OKKERVIL RIVER
I Am Very Far
Jagjaguar
Though the songs beg for interpretation, one hesitates to hazard guesses about what might have been inside Will Sheff’s head when he composed Okkervil River’s first album in three years, I Am Very Far. Like a fever-dream rock opera, Far’s 11 cuts are densely layered, both sonically and lyrically. The result is confusing, convoluted and ultimately brilliant — though that doesn’t seem like quite a strong enough adjective to describe what feels more like an epic poem than an album.
Like Homer’s Iliad and Odyssey, Far is full of the most lovely and disturbing imagery, often juxtaposed like double-exposures. In “Wake and Be Fine,” whose lyrics read as if they were inspired by the book Einstein’s Dream, Sheff even refers to someone speaking his dream to him — from inside it. In the opening song, “The Valley,” a catchy and insistent rocker, rock ‘n’ roll itself becomes like a villain — singeing, hanging, skinning and killing its victims, so to speak. “I hear a breeze that wheezes through the tips of the pines,” Sheff sings, “where there’s laughter and screaming to the rafters in the night.
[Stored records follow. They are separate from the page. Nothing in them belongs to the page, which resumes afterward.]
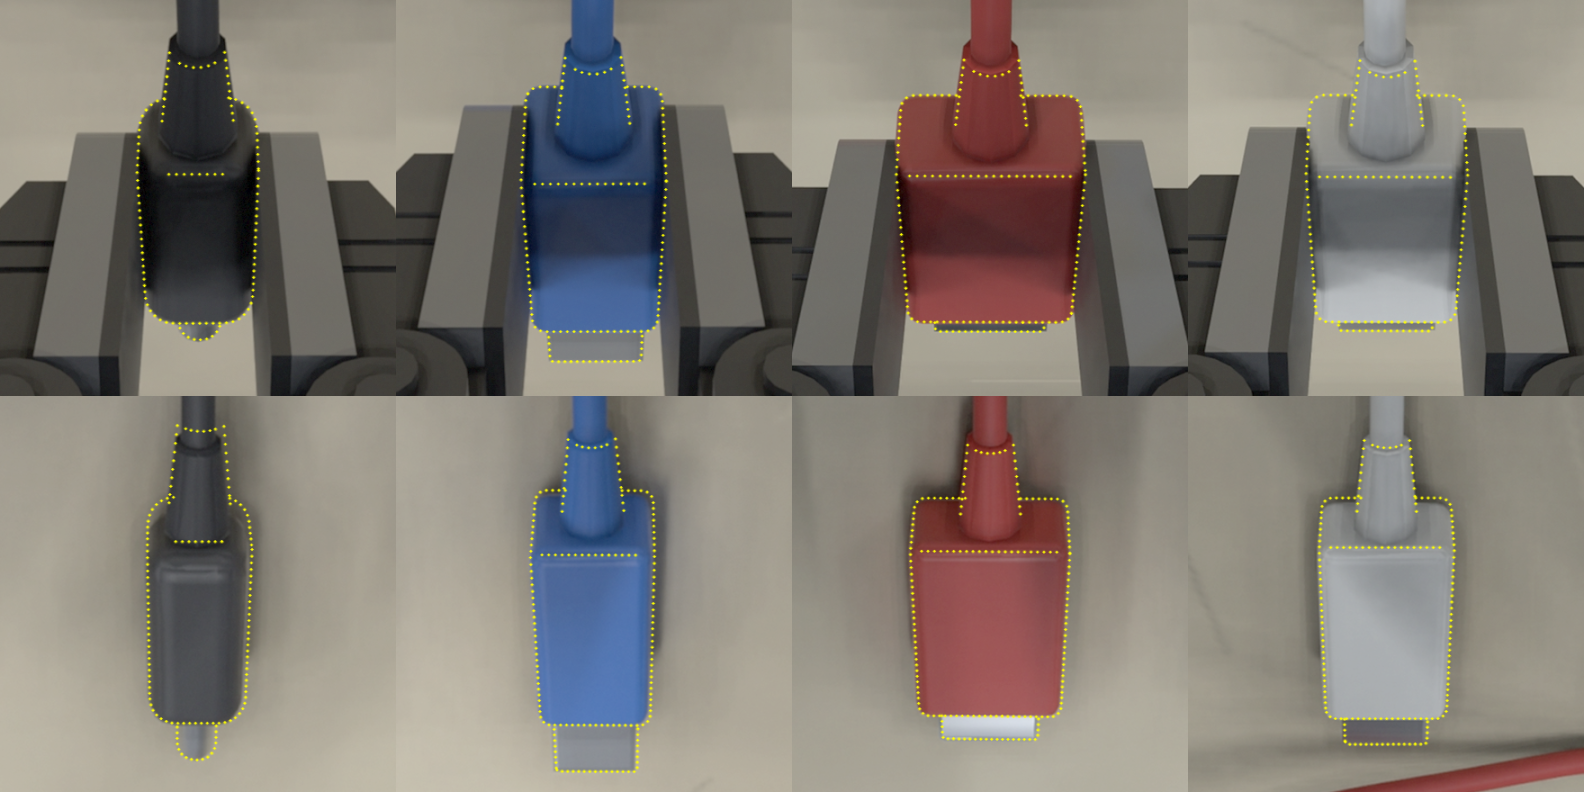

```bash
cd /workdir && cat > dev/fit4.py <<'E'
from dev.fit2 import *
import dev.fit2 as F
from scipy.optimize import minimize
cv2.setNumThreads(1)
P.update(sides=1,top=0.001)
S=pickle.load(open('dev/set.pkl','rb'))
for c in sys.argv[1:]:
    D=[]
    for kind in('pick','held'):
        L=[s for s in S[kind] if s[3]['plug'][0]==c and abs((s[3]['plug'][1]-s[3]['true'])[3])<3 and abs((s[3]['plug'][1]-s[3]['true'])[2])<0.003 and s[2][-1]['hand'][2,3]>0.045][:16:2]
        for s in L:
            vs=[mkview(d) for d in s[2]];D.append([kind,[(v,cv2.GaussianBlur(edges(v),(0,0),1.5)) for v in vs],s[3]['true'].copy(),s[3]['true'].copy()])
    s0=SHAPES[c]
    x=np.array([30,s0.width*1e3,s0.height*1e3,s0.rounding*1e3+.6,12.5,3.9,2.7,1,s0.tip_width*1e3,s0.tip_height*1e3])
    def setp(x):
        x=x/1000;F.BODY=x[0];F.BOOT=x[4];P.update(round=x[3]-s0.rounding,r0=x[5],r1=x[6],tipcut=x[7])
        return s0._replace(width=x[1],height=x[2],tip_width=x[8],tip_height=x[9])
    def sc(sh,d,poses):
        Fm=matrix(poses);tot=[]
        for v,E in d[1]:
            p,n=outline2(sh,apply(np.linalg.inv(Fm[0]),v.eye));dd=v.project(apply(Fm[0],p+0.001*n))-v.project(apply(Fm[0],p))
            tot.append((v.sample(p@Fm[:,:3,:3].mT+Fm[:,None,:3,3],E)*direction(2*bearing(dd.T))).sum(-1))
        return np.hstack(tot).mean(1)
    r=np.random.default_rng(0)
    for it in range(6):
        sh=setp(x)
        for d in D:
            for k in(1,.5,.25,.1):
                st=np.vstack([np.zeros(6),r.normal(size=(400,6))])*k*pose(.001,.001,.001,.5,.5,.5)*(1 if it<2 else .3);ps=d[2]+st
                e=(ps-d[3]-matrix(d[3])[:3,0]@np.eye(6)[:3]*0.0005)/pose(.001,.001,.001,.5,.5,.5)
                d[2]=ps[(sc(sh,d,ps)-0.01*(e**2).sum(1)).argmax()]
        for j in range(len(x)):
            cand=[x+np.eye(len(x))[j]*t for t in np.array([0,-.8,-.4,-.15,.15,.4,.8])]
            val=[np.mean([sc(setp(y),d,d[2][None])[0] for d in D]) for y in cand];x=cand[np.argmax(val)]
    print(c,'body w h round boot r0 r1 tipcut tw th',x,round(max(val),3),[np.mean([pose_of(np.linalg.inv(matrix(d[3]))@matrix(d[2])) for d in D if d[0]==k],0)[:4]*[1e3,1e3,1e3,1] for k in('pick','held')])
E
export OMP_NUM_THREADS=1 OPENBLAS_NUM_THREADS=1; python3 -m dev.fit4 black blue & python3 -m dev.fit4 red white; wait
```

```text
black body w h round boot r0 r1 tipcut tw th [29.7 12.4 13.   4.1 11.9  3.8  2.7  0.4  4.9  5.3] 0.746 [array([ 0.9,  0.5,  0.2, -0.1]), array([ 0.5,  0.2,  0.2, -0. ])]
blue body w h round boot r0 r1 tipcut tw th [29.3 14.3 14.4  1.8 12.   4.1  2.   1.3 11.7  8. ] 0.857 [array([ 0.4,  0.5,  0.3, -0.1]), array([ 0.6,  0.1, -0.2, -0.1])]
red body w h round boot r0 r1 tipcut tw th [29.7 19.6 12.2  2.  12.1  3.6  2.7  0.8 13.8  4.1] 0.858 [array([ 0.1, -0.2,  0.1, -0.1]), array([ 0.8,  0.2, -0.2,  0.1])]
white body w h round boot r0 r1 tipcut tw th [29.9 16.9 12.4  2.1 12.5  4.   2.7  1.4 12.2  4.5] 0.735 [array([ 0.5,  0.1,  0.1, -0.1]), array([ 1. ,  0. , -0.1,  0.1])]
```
The moon rolls dreaming through the late spring sky, where our friend lies bleeding through his jacket and tie. A slit throat makes a note like a raw winter wind. We were piled in the river with the rock and roll skinned.”
That’s followed by “Piratess,” on which Sheff starts out sounding like David Byrne before morphing into Robert Smith. It’s dramatic and scary, like so much of this album (perhaps he took cues from Texas psych-rock legend Roky Erickson, whom Okkervil backed on 2010’s acclaimed True Love Cast Out All Evil). Many of these songs swell and build almost to the bursting point, filled full with inventive instrumentation and oddities such as a flung file cabinet and unspooling duct tape. Though “White Shadow Waltz” is rather overwrought, “We Need a Myth” takes on the urgency of a Springsteen song. It’s a tour de force, a centerpiece that seems to be suggesting the messiah is a myth (shades of the Who’s Tommy?).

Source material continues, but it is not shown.